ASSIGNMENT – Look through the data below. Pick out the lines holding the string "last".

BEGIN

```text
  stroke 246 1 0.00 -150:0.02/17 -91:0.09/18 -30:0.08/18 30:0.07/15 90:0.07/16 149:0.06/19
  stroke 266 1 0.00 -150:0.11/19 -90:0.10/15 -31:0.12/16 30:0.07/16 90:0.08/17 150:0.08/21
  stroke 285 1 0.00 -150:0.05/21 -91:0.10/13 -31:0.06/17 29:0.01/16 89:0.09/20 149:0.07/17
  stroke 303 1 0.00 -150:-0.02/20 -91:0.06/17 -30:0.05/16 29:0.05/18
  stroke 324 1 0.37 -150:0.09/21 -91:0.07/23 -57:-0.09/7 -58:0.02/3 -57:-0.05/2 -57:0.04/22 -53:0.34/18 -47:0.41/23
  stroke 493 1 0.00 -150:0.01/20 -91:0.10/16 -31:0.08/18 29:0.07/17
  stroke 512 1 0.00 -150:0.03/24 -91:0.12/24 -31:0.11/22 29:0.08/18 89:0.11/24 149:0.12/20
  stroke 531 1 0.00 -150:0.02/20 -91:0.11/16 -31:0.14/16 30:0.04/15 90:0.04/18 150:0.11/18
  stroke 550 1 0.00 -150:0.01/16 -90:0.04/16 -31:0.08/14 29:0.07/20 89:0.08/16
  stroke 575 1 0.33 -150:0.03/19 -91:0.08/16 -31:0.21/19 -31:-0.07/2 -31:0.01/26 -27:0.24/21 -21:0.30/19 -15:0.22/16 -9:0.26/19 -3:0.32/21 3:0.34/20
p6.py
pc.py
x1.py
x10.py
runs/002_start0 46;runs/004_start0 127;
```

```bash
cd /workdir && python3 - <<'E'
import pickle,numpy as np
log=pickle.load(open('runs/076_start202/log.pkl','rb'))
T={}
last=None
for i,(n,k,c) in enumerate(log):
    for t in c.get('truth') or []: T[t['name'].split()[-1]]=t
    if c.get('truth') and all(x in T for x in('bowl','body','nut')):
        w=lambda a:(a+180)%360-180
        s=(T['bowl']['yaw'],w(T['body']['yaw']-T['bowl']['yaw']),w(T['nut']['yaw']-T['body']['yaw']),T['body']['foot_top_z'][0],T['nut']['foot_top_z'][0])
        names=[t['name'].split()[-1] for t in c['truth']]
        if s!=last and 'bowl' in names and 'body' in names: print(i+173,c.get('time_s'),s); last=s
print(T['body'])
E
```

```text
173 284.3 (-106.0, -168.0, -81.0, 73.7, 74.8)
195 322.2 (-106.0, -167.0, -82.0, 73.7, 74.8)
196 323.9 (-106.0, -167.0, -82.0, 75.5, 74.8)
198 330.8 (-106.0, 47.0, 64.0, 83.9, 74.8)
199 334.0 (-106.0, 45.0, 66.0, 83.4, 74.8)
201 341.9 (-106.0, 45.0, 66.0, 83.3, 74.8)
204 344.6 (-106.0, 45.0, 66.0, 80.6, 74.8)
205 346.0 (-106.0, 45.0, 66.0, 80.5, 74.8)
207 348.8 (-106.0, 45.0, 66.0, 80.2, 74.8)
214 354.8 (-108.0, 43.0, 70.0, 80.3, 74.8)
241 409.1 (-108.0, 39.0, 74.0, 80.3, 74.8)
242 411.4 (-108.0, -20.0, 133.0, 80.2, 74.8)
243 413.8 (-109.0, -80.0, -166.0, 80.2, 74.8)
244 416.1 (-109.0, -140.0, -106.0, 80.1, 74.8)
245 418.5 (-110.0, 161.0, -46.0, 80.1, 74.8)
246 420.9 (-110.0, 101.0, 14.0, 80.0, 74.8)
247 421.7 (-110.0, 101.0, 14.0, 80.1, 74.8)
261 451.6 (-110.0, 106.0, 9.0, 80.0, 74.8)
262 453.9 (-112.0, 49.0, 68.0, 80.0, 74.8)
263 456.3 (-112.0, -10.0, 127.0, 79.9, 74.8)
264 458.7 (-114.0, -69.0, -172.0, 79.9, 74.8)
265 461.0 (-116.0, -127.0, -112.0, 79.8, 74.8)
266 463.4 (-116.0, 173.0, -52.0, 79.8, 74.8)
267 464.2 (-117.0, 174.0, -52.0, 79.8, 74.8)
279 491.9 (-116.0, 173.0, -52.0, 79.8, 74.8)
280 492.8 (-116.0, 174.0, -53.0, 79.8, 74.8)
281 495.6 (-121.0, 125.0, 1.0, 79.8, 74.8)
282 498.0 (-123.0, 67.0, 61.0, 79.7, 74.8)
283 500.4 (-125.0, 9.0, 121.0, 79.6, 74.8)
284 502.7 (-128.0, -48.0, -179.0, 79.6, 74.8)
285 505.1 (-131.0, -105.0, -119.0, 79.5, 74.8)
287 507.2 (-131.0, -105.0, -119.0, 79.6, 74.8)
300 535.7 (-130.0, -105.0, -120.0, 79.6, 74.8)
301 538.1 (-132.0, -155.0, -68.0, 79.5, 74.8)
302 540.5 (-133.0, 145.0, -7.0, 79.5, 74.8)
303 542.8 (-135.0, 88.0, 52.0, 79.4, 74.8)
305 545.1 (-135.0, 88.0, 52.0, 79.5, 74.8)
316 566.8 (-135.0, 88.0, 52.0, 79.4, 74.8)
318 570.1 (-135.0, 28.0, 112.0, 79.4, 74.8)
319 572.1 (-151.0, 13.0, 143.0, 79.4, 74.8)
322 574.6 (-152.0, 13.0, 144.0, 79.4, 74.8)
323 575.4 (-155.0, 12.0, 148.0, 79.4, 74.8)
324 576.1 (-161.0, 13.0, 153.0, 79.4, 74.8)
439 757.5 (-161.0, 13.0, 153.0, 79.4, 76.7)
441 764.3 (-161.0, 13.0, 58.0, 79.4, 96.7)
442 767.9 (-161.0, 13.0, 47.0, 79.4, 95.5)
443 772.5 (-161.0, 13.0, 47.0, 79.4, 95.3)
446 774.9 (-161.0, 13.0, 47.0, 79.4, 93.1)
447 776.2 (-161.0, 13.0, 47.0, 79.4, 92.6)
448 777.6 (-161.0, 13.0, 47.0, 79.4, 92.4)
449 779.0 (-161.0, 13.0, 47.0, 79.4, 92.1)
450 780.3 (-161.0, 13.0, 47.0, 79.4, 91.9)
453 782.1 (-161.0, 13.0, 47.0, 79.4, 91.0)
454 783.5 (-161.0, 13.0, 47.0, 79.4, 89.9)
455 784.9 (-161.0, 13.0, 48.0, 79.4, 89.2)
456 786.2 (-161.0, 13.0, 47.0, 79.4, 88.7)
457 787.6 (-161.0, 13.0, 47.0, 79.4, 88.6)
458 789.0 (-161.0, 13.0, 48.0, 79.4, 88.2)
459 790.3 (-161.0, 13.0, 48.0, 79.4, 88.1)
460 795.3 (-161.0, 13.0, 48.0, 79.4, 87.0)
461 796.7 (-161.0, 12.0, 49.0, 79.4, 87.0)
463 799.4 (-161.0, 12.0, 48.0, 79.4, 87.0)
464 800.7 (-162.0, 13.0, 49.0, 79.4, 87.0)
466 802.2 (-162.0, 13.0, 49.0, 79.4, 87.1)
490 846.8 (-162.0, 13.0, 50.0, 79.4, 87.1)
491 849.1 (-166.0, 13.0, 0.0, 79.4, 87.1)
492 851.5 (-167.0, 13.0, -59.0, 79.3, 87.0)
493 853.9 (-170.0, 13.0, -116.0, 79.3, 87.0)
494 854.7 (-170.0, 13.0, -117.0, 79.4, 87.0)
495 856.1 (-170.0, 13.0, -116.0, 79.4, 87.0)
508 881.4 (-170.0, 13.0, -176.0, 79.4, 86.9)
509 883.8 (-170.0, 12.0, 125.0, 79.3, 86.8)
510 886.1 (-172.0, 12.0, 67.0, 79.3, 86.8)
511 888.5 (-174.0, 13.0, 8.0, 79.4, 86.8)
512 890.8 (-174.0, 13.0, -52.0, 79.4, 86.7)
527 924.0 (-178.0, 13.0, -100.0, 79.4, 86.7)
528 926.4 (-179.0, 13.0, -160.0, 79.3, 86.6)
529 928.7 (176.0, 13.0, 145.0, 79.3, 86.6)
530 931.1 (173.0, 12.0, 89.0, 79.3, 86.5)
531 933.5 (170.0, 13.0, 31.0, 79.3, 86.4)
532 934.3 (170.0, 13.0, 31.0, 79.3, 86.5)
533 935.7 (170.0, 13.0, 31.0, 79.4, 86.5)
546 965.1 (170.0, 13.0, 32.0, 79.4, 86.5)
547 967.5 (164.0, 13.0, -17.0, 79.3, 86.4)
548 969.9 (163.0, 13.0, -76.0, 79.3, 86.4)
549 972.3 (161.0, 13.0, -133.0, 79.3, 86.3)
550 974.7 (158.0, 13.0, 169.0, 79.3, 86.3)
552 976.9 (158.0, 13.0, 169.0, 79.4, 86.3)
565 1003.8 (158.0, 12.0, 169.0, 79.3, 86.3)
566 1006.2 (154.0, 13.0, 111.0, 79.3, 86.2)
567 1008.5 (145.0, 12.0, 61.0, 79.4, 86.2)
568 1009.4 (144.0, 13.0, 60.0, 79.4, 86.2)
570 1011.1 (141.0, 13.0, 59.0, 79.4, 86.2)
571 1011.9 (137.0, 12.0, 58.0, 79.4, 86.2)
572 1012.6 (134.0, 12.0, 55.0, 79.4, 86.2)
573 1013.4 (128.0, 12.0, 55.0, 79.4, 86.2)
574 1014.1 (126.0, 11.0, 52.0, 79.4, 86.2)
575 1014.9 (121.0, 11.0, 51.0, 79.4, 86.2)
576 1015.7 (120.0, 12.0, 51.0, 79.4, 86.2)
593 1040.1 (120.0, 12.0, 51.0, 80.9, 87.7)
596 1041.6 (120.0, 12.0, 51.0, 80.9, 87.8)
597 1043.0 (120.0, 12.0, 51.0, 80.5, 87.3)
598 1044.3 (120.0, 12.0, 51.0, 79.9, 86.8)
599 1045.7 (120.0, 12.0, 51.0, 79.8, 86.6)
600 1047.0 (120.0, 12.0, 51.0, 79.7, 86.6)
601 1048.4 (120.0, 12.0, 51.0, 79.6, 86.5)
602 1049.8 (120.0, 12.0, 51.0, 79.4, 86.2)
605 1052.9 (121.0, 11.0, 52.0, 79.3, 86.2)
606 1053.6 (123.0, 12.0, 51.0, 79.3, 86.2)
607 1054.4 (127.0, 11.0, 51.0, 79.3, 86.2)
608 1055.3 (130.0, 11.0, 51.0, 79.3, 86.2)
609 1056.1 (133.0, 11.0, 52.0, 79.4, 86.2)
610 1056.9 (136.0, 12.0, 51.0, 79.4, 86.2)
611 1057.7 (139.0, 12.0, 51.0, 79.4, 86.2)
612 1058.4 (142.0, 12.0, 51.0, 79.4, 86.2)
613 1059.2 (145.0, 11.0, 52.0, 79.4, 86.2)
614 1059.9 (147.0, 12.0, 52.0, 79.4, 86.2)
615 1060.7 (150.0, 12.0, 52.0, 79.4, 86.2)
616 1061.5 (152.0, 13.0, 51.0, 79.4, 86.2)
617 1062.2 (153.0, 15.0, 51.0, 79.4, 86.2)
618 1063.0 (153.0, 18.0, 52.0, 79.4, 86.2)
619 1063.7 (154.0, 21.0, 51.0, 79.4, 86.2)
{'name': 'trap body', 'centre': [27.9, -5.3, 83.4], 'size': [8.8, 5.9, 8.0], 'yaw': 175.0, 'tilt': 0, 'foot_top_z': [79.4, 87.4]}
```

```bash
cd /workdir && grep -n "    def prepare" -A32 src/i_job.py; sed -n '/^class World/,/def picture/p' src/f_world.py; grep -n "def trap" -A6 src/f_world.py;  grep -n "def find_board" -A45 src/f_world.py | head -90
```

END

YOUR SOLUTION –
last=None
        if s!=last and 'bowl' in names and 'body' in names: print(i+173,c.get('time_s'),s); last=s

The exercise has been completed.